As i said in this topic, i have a monte carlo implementation.
I get a cpu and gpu time for serial and parallel execution of function and kernel.
Program run together, first serial and after parallel code.
Then i calculate the efficiency of execution based on thread number.
I’m gating this results:
for 33554432 iterations (with 512 X 65536 in args) and 32 threads per block
i have 1394.07ms for gpu and 6646.00ms for cpu
and efficiency is 14.90%.
If i change the thread per block number, then the efficiency drop to half.

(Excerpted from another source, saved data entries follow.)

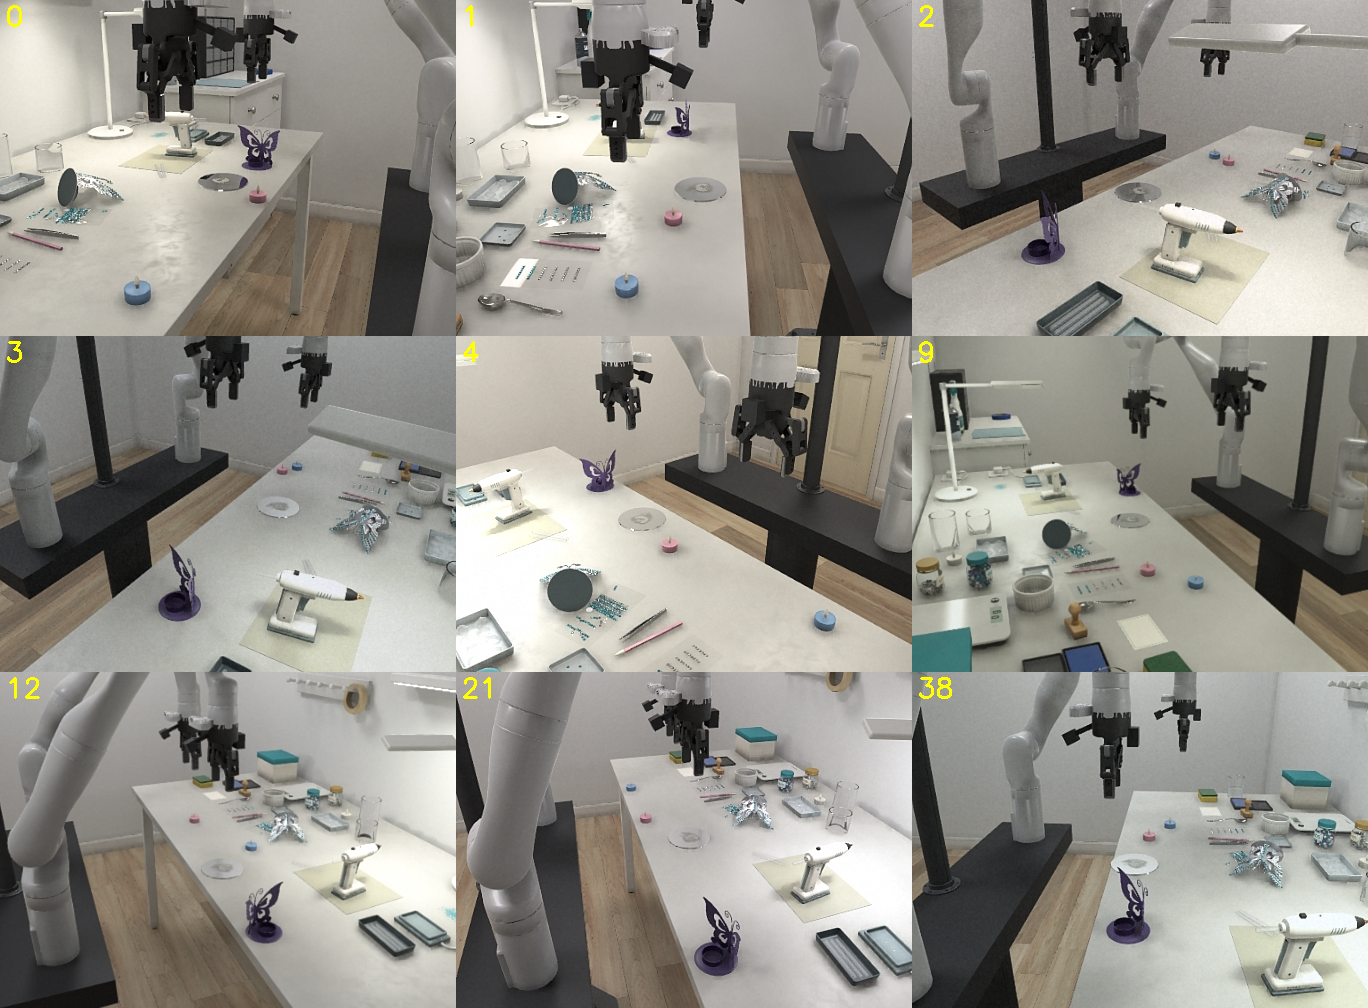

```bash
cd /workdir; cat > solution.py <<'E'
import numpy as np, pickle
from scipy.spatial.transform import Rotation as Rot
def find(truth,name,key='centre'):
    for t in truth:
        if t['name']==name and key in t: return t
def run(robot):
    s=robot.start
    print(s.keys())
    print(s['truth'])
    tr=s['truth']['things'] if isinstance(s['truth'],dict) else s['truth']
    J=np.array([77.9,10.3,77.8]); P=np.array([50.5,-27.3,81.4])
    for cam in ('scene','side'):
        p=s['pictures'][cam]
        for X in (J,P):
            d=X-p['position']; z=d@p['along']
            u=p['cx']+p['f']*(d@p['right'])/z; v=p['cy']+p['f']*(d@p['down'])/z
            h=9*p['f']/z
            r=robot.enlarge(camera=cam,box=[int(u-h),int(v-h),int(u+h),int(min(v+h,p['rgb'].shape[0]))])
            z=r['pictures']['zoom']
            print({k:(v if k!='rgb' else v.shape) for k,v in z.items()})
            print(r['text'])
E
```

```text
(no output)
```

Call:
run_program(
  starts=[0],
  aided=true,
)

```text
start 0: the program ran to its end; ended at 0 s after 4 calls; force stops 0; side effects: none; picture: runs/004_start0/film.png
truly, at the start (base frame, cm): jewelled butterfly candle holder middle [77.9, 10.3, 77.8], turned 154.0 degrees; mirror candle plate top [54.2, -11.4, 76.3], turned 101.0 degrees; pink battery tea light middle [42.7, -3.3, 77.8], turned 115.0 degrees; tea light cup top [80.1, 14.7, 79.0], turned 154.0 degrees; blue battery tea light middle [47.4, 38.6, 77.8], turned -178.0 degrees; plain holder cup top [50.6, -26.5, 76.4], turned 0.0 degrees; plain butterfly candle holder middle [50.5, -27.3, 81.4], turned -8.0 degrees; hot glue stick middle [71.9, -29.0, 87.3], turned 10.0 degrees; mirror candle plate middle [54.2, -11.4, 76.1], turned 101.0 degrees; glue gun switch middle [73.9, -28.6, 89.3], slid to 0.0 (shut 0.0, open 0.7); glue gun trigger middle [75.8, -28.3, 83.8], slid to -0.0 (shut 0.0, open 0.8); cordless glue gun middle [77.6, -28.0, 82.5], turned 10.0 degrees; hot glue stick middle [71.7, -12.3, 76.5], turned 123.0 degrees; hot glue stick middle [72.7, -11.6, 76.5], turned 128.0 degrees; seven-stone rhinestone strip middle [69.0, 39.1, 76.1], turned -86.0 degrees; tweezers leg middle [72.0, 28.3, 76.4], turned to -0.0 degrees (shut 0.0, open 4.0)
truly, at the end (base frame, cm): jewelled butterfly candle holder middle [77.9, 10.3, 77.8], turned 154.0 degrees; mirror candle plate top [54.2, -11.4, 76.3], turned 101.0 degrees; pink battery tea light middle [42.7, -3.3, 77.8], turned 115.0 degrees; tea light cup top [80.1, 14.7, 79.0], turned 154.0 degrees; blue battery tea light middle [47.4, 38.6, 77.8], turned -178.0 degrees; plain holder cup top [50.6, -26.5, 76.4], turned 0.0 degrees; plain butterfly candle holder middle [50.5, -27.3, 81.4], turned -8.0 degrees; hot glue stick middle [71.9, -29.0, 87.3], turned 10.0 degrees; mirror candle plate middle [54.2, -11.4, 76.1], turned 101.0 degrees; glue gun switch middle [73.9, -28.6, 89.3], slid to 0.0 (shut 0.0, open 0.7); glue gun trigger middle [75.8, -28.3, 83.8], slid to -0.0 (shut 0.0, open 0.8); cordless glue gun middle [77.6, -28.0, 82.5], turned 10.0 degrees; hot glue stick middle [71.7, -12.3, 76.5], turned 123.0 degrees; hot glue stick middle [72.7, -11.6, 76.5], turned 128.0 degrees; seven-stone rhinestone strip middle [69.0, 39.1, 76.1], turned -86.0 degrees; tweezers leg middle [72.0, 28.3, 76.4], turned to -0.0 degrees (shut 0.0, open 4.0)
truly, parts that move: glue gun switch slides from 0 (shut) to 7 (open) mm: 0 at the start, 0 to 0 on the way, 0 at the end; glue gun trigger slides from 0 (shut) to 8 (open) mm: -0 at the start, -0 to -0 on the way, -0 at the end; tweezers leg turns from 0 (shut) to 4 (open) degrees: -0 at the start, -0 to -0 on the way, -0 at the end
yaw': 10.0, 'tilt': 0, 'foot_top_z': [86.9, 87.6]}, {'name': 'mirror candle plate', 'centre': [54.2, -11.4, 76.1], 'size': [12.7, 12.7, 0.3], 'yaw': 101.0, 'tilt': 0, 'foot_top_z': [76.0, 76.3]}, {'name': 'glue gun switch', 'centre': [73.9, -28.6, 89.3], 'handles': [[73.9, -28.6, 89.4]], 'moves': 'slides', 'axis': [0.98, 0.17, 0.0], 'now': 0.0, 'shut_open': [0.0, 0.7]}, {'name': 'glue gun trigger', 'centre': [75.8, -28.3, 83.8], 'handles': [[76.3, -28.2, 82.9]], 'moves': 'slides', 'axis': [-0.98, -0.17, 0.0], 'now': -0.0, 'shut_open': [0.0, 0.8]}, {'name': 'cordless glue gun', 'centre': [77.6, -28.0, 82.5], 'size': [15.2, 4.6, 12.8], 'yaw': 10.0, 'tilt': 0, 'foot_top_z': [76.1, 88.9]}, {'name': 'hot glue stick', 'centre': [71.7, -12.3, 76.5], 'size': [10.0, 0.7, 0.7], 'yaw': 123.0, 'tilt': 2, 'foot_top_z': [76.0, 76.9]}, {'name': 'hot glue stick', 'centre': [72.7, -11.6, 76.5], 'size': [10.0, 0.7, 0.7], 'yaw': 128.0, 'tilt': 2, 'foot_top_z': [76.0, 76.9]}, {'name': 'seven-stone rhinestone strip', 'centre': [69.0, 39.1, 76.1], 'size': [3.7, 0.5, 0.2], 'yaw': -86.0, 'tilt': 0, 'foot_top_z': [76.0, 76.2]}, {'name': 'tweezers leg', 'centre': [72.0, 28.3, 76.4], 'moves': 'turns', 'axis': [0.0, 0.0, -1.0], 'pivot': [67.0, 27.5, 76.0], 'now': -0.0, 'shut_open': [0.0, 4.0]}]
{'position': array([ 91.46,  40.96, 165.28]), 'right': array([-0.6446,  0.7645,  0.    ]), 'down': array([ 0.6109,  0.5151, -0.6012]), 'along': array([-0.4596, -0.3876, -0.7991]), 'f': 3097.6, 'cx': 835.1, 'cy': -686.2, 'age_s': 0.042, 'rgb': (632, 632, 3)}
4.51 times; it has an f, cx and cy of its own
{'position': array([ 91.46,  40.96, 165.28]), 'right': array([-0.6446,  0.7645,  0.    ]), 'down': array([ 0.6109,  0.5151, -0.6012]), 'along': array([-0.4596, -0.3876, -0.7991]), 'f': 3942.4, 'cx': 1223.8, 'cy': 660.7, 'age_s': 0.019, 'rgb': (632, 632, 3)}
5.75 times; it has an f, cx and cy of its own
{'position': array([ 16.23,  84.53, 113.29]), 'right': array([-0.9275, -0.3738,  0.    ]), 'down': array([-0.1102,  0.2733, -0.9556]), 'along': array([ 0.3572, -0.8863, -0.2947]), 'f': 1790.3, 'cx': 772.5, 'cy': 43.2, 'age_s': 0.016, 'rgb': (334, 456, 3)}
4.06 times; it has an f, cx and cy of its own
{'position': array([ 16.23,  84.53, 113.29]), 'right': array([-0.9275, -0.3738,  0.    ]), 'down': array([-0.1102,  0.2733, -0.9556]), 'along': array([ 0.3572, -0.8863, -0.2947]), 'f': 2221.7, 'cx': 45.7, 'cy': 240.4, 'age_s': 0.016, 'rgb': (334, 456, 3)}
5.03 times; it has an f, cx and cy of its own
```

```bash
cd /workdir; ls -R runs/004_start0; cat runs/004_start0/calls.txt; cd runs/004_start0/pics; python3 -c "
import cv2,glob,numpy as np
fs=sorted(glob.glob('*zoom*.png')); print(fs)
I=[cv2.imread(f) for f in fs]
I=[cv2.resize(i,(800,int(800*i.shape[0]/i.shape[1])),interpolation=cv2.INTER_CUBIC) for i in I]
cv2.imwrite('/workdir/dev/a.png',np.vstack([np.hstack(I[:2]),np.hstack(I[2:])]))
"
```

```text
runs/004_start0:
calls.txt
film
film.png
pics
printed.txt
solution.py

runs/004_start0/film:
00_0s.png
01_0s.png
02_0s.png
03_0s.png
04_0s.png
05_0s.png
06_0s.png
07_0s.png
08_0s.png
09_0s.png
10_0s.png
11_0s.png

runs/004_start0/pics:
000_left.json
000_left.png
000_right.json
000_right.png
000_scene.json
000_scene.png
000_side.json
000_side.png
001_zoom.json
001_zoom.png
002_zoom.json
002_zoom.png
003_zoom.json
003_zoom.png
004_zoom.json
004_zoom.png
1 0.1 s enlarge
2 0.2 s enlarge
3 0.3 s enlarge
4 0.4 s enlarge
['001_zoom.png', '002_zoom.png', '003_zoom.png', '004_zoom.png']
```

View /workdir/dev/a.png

I have (thread_per_block, efficiency, gpu_time, cpu_time):
32 | 14.90 | 1394.07 | 6646.00 |
---|---|---|---|
64 | 7.42 | 1399.73 | 6646.00 |
128 | 3.64 | 1427.69 | 6646.00 |
256 | 1.86 | 1395.64 | 6646.00 |
I’m trying to explain why i have better efficiency with 32 threads and why the 256 threads i have the worst, although the gpu time is better than 64 and 128 threads.
I run nvprof for metrics achieved_occupancy, branch_efficiency and warp_execution_efficiency.
The achieved_occupancy increase while the thread number are changing for 32 to 256.
The branch_efficiency and warp_execution_efficiency remaining constant.
How could explain that change in efficiency based on thread per block?